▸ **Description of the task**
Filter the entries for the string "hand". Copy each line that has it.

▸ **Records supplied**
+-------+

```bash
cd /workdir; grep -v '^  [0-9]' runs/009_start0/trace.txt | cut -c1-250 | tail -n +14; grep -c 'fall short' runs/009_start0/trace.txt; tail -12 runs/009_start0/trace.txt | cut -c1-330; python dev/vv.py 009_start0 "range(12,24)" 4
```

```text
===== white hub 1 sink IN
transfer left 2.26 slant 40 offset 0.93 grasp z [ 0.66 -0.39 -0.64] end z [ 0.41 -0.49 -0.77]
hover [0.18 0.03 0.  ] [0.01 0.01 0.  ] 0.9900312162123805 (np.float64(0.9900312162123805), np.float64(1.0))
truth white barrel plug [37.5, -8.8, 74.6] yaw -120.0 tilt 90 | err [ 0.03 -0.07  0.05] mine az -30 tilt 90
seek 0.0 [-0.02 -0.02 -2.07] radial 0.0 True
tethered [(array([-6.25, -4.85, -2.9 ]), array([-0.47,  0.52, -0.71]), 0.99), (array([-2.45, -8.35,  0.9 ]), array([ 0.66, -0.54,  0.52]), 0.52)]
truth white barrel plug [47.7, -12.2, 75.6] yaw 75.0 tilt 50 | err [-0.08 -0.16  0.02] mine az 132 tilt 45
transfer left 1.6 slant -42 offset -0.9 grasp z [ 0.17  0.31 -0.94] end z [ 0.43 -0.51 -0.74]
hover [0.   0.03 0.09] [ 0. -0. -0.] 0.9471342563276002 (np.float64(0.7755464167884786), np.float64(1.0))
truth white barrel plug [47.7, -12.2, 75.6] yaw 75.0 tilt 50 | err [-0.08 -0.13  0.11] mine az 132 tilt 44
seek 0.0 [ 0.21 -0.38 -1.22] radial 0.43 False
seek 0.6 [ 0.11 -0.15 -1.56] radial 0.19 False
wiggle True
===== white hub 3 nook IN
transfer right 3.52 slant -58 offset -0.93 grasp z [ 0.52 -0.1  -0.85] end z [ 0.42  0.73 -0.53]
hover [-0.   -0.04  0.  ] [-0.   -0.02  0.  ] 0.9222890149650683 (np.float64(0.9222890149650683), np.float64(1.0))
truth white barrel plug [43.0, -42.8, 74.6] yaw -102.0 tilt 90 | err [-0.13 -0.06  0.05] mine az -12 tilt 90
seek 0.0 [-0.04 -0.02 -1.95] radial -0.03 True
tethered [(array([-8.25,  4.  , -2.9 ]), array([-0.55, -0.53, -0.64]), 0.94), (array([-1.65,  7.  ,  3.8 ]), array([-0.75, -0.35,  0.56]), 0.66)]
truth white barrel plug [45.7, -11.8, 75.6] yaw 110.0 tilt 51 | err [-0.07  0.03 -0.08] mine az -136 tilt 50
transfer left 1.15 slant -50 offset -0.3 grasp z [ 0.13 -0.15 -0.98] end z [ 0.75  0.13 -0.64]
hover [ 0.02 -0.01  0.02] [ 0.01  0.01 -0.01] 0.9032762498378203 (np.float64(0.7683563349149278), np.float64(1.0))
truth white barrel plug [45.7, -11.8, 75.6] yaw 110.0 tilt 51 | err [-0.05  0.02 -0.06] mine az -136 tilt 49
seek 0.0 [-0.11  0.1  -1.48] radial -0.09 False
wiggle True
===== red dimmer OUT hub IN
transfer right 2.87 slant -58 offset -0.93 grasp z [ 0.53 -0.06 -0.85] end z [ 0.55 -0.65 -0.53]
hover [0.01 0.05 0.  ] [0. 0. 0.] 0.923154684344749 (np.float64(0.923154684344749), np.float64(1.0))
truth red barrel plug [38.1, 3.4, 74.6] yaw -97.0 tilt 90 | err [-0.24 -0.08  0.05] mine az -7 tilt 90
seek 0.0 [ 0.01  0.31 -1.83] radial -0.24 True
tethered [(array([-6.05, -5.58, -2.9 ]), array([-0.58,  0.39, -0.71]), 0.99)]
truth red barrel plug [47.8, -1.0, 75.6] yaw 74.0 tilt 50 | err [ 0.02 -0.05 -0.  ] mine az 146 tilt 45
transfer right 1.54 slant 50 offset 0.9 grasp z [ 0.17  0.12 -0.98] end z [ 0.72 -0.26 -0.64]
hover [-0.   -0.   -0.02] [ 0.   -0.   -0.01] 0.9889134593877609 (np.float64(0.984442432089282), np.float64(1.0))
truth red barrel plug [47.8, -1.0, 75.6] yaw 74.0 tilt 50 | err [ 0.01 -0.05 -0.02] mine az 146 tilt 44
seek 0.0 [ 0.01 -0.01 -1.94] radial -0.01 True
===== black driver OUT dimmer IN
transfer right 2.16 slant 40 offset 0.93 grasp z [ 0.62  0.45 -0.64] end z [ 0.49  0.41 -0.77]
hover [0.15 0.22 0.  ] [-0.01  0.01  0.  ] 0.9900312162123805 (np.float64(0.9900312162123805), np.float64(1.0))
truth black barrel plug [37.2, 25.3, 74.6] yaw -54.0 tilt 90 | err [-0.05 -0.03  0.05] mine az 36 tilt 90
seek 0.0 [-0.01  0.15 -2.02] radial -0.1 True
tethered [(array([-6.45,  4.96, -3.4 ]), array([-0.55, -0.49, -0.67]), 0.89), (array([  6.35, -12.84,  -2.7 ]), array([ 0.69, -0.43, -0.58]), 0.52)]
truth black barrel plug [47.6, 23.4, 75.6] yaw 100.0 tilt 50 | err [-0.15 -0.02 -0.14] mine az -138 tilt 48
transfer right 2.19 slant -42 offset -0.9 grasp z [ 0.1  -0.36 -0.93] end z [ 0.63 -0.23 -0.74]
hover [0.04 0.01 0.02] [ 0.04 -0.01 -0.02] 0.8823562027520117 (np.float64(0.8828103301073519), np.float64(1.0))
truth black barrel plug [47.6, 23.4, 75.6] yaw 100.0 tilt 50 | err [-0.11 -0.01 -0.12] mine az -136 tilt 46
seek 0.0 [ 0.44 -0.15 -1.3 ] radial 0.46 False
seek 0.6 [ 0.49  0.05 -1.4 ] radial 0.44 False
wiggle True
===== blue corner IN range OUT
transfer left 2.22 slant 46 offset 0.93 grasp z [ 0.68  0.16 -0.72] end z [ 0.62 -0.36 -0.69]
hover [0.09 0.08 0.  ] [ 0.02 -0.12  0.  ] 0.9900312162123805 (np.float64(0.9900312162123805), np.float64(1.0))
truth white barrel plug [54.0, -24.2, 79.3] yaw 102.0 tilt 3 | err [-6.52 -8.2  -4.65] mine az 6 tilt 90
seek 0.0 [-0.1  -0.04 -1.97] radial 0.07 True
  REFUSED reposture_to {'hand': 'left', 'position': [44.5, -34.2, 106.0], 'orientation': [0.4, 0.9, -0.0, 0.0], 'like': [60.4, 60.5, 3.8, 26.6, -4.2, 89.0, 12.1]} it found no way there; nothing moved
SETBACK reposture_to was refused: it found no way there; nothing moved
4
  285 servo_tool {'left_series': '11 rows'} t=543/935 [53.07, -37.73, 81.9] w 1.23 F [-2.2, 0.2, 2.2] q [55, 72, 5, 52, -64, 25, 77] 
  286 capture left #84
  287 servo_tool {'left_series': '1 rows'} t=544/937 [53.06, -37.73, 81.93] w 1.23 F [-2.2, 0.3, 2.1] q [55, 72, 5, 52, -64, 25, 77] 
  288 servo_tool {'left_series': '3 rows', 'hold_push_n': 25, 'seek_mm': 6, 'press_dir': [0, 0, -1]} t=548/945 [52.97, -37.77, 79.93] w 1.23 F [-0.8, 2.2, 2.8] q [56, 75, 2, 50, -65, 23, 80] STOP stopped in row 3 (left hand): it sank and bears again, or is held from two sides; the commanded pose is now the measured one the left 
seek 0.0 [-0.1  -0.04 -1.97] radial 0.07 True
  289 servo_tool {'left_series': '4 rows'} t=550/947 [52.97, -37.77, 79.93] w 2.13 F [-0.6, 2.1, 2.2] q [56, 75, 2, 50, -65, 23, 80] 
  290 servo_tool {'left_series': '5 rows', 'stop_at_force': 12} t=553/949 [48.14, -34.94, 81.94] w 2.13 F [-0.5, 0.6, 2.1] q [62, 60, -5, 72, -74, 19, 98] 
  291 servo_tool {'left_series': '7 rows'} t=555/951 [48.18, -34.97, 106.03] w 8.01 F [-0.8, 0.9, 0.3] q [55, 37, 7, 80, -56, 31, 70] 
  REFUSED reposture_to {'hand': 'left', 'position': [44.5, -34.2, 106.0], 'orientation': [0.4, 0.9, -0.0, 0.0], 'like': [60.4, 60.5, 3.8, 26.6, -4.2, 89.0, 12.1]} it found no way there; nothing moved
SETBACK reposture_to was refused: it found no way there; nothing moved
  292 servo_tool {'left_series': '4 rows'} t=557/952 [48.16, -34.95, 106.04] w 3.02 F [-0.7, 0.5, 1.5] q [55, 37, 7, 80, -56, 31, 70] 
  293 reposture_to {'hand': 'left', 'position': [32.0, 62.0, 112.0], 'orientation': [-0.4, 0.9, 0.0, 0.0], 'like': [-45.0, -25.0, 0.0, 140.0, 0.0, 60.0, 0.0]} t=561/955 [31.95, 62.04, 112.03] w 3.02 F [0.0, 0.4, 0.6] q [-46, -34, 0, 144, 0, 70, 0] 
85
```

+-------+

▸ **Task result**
  REFUSED reposture_to {'hand': 'left', 'position': [44.5, -34.2, 106.0], 'orientation': [0.4, 0.9, -0.0, 0.0], 'like': [60.4, 60.5, 3.8, 26.6, -4.2, 89.0, 12.1]} it found no way there; nothing moved
  288 servo_tool {'left_series': '3 rows', 'hold_push_n': 25, 'seek_mm': 6, 'press_dir': [0, 0, -1]} t=548/945 [52.97, -37.77, 79.93] w 1.23 F [-0.8, 2.2, 2.8] q [56, 75, 2, 50, -65, 23, 80] STOP stopped in row 3 (left hand): it sank and bears again, or is held from two sides; the commanded pose is now the measured one the left 
  REFUSED reposture_to {'hand': 'left', 'position': [44.5, -34.2, 106.0], 'orientation': [0.4, 0.9, -0.0, 0.0], 'like': [60.4, 60.5, 3.8, 26.6, -4.2, 89.0, 12.1]} it found no way there; nothing moved
  293 reposture_to {'hand': 'left', 'position': [32.0, 62.0, 112.0], 'orientation': [-0.4, 0.9, 0.0, 0.0], 'like': [-45.0, -25.0, 0.0, 140.0, 0.0, 60.0, 0.0]} t=561/955 [31.95, 62.04, 112.03] w 3.02 F [0.0, 0.4, 0.6] q [-46, -34, 0, 144, 0, 70, 0] 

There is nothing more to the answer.